Indeed, this trend in the young is concerning – but perhaps it is not only the young we should consider. I can vividly recall hikes full of eager questions from my own children – inquiring about the names of wildflowers, trees, birds and animals – to which I responded by pulling out my phone to conduct a quick internet search for the correct term. We are a bit better off when a grandparent is in tow, providing a compendium of nature terms far deeper than my own. This disparity is not owing to affinity: I am a self-avowed nature lover, much preferring a romp in the Rockies to a trip to Disney World, yet the deficit still exists. With each subsequent generation, safety concerns, pace of life, and concrete jungles of urban dwelling move us a little further away from wild places and the names that identify their bounty. While modern living has its benefits, we might be losing more than we know.

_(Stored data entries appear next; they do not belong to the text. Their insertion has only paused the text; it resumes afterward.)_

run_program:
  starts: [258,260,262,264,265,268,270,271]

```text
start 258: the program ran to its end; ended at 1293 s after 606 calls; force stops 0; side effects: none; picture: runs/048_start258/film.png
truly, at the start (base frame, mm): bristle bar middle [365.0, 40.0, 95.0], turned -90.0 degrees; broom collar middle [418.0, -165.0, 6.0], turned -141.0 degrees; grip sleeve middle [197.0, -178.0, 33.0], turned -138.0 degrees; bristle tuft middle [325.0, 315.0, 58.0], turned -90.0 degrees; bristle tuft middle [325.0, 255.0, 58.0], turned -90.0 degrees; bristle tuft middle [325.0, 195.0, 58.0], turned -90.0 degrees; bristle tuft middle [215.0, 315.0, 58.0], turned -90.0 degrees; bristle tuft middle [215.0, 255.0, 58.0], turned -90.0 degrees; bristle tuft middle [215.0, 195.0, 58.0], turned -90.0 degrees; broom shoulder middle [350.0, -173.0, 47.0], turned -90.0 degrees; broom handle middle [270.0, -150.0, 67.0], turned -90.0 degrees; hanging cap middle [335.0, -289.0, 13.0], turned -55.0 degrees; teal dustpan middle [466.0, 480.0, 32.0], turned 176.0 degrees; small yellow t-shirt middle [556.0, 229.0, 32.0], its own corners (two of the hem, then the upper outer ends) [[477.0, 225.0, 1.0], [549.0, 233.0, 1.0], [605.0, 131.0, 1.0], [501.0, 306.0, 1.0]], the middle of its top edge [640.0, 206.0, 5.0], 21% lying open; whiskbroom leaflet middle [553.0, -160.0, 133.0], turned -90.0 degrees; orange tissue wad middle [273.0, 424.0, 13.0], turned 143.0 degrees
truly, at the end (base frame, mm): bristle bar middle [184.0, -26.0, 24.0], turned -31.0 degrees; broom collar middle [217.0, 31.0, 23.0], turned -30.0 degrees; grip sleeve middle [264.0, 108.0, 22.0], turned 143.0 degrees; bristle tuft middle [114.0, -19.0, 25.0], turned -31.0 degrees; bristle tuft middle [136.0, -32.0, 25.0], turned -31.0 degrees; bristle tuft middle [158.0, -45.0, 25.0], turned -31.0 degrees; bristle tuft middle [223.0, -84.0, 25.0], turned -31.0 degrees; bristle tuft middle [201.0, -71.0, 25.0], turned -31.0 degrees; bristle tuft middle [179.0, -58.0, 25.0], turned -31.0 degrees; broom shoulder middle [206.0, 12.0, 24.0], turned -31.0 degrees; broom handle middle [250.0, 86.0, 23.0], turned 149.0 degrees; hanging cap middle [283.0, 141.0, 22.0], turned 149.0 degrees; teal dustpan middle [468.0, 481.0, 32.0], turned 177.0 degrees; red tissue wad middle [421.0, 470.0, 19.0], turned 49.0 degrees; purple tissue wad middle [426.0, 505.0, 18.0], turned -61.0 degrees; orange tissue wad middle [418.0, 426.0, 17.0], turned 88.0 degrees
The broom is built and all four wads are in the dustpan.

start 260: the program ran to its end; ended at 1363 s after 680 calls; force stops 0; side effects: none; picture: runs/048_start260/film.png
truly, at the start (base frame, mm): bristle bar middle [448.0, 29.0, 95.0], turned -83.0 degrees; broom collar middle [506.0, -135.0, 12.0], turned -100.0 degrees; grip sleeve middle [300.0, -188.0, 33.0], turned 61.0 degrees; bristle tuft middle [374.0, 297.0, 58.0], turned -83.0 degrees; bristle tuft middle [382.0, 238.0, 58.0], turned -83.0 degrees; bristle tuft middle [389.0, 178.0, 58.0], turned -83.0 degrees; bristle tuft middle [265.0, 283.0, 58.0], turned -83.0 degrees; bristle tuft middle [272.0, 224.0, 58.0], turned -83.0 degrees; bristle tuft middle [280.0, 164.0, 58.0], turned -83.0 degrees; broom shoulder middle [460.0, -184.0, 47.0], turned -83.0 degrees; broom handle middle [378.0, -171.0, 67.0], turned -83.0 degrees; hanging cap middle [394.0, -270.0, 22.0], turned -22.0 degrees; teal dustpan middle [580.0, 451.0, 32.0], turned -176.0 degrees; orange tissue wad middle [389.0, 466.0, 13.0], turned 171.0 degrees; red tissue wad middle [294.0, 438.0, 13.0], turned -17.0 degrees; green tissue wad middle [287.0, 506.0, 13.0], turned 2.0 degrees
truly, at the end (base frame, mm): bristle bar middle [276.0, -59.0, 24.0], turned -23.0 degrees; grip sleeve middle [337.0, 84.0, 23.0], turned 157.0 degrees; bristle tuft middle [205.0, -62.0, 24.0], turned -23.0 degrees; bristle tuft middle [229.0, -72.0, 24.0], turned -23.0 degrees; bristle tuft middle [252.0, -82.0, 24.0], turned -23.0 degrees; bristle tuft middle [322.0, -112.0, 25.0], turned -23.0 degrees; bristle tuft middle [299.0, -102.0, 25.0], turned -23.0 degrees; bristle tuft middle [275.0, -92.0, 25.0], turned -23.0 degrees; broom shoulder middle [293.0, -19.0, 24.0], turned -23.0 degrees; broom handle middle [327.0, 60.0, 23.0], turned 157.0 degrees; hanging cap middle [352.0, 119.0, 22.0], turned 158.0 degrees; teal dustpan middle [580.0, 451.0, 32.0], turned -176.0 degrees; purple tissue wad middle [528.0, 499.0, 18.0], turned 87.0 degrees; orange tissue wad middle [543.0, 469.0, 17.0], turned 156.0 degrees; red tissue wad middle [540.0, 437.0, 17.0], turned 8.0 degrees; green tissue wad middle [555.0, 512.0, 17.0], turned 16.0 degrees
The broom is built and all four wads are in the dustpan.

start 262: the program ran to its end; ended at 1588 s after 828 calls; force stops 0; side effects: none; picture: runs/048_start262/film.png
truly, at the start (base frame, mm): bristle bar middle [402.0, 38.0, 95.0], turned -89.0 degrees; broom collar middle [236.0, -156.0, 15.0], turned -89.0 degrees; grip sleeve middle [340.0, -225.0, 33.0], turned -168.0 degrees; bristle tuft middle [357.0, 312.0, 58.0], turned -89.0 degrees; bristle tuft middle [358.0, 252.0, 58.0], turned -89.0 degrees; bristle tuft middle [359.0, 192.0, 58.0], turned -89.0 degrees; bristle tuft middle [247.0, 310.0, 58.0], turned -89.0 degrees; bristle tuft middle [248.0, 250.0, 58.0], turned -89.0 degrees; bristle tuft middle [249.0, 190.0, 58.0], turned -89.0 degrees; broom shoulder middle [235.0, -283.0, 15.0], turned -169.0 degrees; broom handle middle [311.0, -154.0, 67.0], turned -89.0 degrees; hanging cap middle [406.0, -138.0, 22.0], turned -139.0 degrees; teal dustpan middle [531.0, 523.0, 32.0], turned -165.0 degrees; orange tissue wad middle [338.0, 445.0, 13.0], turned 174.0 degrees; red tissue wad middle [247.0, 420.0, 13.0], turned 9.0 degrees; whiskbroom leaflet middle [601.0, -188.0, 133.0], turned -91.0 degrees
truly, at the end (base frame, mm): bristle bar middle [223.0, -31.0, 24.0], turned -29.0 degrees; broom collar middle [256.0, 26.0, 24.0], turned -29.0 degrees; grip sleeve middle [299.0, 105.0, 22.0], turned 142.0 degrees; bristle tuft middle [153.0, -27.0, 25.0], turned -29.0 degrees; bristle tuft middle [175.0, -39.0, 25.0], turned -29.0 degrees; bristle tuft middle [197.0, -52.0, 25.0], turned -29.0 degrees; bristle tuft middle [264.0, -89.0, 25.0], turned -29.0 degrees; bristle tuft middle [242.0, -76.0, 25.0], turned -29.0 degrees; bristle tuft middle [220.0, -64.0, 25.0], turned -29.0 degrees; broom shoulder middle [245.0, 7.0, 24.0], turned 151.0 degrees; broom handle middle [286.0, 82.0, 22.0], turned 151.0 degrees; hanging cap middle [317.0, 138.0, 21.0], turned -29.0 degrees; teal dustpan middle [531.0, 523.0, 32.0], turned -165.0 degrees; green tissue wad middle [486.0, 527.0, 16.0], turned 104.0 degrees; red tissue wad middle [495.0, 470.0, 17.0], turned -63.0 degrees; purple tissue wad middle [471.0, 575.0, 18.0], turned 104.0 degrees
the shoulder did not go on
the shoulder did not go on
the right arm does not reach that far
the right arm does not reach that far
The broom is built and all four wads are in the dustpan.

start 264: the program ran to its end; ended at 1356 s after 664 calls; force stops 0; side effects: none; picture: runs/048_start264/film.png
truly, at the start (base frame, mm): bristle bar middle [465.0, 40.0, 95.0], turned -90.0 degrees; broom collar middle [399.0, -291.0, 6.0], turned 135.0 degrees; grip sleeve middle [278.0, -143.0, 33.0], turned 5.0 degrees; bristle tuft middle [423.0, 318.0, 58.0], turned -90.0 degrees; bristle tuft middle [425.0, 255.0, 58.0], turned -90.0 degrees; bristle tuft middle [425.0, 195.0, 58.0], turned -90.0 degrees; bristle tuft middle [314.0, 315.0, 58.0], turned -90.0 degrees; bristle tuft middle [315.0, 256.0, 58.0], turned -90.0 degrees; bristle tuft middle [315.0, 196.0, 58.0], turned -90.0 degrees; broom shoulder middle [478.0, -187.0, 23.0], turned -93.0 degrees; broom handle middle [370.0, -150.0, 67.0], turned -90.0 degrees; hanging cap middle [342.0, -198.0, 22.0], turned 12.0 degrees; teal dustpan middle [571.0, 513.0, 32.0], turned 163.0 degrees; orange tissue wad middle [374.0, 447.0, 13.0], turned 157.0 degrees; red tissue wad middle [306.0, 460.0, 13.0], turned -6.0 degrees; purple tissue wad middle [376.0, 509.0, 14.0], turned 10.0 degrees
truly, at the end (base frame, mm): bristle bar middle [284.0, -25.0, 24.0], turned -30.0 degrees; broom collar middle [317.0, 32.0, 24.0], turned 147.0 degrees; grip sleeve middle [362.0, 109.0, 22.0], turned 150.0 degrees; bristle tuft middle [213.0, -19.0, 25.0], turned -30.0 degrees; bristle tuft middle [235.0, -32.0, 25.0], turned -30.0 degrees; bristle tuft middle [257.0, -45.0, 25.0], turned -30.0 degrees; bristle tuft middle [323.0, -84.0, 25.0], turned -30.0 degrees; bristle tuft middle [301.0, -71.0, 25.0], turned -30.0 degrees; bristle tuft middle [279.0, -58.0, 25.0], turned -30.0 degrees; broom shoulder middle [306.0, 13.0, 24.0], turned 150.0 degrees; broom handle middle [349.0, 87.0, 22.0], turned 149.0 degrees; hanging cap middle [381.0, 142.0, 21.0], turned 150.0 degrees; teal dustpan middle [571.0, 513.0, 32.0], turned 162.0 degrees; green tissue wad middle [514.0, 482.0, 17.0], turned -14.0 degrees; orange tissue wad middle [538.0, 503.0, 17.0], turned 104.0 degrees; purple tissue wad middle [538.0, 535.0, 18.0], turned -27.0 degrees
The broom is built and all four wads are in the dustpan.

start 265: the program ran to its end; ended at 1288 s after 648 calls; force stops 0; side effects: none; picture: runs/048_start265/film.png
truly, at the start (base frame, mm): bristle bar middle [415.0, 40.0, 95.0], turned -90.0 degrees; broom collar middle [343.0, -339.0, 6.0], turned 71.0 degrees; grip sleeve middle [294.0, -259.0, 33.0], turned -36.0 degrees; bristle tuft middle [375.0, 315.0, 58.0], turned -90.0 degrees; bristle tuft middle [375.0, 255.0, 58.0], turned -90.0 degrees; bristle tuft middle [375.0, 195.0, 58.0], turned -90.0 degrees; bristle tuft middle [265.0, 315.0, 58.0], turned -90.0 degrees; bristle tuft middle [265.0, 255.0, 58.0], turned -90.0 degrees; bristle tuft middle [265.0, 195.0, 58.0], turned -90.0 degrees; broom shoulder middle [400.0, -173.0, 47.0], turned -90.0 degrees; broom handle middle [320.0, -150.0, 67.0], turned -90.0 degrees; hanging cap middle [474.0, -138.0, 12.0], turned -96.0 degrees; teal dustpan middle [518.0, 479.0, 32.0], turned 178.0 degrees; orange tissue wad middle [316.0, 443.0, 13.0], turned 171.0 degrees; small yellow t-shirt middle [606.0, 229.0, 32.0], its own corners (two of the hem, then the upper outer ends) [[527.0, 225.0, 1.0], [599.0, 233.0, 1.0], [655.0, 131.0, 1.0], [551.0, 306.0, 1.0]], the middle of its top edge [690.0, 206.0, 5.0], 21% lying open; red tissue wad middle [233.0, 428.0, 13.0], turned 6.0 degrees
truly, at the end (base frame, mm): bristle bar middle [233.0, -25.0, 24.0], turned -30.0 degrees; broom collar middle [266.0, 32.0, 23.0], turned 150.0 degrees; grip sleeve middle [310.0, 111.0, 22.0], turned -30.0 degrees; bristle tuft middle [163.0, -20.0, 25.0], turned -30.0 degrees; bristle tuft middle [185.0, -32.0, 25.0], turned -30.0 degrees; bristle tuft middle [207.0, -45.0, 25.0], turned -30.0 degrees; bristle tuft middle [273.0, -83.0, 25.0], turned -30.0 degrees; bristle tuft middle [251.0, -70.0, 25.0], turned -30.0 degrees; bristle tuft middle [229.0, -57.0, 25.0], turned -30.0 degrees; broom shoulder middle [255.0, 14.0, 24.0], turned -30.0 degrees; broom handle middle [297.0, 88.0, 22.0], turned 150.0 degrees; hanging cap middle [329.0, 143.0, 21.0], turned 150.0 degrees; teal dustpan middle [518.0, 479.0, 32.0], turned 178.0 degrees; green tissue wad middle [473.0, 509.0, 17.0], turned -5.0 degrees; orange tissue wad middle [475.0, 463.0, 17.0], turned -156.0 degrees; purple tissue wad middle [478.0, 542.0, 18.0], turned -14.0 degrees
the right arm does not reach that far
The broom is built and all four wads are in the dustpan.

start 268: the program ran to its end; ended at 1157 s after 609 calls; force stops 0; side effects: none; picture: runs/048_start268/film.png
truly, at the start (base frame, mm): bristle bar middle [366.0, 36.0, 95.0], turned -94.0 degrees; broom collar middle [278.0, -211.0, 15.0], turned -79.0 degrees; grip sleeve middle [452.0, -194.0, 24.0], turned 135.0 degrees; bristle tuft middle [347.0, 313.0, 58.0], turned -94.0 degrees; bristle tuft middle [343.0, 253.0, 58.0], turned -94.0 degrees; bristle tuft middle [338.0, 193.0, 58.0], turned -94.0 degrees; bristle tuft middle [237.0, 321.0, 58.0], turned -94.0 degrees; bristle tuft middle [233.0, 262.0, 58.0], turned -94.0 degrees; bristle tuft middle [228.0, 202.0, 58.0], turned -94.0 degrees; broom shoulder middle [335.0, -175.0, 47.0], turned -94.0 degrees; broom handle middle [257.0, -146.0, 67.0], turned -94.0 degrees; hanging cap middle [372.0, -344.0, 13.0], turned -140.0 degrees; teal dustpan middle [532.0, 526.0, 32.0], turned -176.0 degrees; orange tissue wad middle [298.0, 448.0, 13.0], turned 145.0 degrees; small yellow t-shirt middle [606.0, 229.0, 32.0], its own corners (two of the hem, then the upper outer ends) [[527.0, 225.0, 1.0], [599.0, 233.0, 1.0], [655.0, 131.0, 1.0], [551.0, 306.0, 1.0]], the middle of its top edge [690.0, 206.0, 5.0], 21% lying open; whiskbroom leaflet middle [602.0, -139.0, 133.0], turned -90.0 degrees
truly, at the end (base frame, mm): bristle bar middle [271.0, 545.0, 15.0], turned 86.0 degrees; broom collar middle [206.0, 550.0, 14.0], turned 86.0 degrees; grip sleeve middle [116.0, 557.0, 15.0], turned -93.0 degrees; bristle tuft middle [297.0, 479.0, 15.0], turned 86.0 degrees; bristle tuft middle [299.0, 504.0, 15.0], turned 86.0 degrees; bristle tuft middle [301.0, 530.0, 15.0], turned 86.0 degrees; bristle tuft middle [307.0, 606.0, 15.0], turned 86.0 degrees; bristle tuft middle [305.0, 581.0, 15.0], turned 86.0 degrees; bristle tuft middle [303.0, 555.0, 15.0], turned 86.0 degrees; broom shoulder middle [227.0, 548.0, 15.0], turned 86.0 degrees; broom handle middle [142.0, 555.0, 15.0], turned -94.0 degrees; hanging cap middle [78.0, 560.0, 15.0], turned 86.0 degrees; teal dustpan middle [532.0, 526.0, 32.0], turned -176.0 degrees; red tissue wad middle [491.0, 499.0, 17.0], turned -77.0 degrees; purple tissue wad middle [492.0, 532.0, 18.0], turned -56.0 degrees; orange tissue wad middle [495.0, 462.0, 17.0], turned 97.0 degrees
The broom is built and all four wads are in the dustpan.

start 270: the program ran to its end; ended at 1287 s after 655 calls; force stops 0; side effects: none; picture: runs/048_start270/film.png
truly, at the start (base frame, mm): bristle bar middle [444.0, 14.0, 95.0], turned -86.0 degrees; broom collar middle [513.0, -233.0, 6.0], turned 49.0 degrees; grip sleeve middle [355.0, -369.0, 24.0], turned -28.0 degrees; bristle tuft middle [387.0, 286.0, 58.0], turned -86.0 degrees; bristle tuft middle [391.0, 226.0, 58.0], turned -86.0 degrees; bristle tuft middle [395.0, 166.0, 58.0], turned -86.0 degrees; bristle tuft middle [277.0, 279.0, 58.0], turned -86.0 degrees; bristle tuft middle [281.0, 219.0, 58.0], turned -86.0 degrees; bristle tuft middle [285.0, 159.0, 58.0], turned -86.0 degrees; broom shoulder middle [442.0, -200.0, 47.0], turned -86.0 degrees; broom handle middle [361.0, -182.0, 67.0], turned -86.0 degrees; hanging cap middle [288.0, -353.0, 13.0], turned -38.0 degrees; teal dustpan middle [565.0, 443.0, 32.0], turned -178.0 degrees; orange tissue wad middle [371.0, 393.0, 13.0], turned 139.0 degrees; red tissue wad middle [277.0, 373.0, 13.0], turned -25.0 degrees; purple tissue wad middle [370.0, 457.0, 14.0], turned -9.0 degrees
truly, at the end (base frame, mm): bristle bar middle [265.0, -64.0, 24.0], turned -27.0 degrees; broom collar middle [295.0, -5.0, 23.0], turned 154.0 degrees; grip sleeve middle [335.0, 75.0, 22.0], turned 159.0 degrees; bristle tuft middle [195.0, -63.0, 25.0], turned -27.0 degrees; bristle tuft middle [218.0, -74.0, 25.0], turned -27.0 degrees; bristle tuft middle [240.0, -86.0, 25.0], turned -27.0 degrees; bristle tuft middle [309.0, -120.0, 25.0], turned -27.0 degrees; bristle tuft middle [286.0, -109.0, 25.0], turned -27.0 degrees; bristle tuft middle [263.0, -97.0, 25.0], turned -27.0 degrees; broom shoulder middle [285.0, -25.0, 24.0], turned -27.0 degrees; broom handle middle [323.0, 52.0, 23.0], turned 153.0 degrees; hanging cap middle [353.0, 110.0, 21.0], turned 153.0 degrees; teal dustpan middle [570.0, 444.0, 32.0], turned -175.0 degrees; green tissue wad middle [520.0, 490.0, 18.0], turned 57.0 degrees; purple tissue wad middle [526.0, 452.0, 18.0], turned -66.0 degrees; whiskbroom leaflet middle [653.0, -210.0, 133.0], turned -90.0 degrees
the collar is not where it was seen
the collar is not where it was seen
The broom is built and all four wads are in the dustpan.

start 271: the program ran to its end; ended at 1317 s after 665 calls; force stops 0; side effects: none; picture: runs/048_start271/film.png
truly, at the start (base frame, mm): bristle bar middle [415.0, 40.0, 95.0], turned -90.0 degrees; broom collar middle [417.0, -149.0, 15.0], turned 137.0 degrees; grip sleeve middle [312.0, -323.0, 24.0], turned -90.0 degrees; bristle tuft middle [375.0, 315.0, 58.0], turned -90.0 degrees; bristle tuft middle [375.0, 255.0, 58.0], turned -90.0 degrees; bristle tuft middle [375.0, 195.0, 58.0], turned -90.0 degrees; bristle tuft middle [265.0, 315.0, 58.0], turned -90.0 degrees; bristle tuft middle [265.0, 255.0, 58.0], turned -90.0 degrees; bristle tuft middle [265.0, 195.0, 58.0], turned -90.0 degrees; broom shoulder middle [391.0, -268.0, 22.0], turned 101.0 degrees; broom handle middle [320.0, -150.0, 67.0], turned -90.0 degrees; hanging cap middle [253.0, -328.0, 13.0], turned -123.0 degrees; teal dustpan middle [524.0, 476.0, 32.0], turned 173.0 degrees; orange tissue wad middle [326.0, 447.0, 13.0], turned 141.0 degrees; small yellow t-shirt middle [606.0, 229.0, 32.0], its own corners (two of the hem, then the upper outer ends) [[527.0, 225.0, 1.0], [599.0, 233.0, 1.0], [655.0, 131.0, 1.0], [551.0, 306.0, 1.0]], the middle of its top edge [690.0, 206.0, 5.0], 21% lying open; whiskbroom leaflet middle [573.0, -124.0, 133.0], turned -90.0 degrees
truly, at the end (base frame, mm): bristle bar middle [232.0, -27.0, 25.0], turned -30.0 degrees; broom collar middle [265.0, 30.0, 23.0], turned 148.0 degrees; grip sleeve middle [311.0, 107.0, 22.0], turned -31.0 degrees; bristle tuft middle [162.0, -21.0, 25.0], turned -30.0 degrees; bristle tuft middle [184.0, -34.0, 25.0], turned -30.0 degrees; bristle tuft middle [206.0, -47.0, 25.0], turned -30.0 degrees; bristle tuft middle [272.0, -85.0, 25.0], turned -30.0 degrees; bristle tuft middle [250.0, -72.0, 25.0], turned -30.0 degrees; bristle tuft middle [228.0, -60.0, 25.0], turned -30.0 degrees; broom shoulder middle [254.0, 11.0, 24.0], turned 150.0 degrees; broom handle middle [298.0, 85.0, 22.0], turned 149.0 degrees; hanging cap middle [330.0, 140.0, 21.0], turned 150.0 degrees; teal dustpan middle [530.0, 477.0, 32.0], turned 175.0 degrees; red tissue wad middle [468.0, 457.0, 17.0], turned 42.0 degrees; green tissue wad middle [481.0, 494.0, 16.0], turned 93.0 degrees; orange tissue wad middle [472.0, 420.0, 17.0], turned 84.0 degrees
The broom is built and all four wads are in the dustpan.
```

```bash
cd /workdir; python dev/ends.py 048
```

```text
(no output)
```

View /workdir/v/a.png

Macfarlane offers a frank assessment: “Language deficit leads to attention deficit. As we further deplete our ability to name, describe and figure particular aspects of our places, our competence for understanding and imagining relationship with non-human nature is correspondingly depleted” (Landmarks, 24). We can surely encounter nature without a sack full of names with which to label it, but the loss of names to promote noticing may indeed correspond with a loss of awareness and wonder. 

This connection between naming, noticing and wonder is of paramount importance for the Christian. Without the language and experience of wild places, we lose some understanding of the potent proclamation of Psalm 19: “The heavens declare the glory of God, and the sky above proclaims his handiwork.” What part of this message is lost when one loses a vision of such skies? What wonder ceases when we no longer remember the starry hosts over which our Creator-God stands sovereign (Isa 40:26 ESV)? Our failure to notice the natural world cannot help but result in a failing awareness of both creation and creator. This inattentiveness not only impedes human flourishing, but also inhibits worship.

Just a few months ago, my husband and I took our boys on a week-long expedition into the Colorado Rockies. One particularly long and arduous hike took us through wooded forest, boulder fields, and high alpine lakes before it opened up onto an alpine meadow ablaze with summer colour. Eager to reach the trail’s end before an approaching thunderstorm, I forged across the meadow with zeal, aiming for a snack spot along the shoreline of a small stillwater.  My youngest child dawdled – partly due to tired little-boy legs, partly due to the wildflower handbook he had insisted on toting along. He seemed to stop nearly every few strides, pausing to examine blossoms of colour and match them to his guidebook, proudly shouting out the corresponding term to anyone within earshot. I struggled to quell the temptation to hurry him along that welled up within me – until I turned around and took in the magnificent view that had been at our backs as we climbed. My heart could do nothing but shout “glory!” to the creator of such beauty. The landscape was awe-inspiring. And in a flashing moment, I realized that my small child was helping us learn and remember the words to ascribe worship to the God of it all. Well done, little one. May we all strive to learn and remember – so that we have the language to notice and wonder

1. Robert Macfarlane, Landmarks (New York: Penguin Books, 2016), 10.
2. Robert Macfarlane, “Badger or Bulbasaur – Have Children Lost Touch with Nature?,” The Guardian,
3. Macfarlane, “Badger or Bulbasaur.”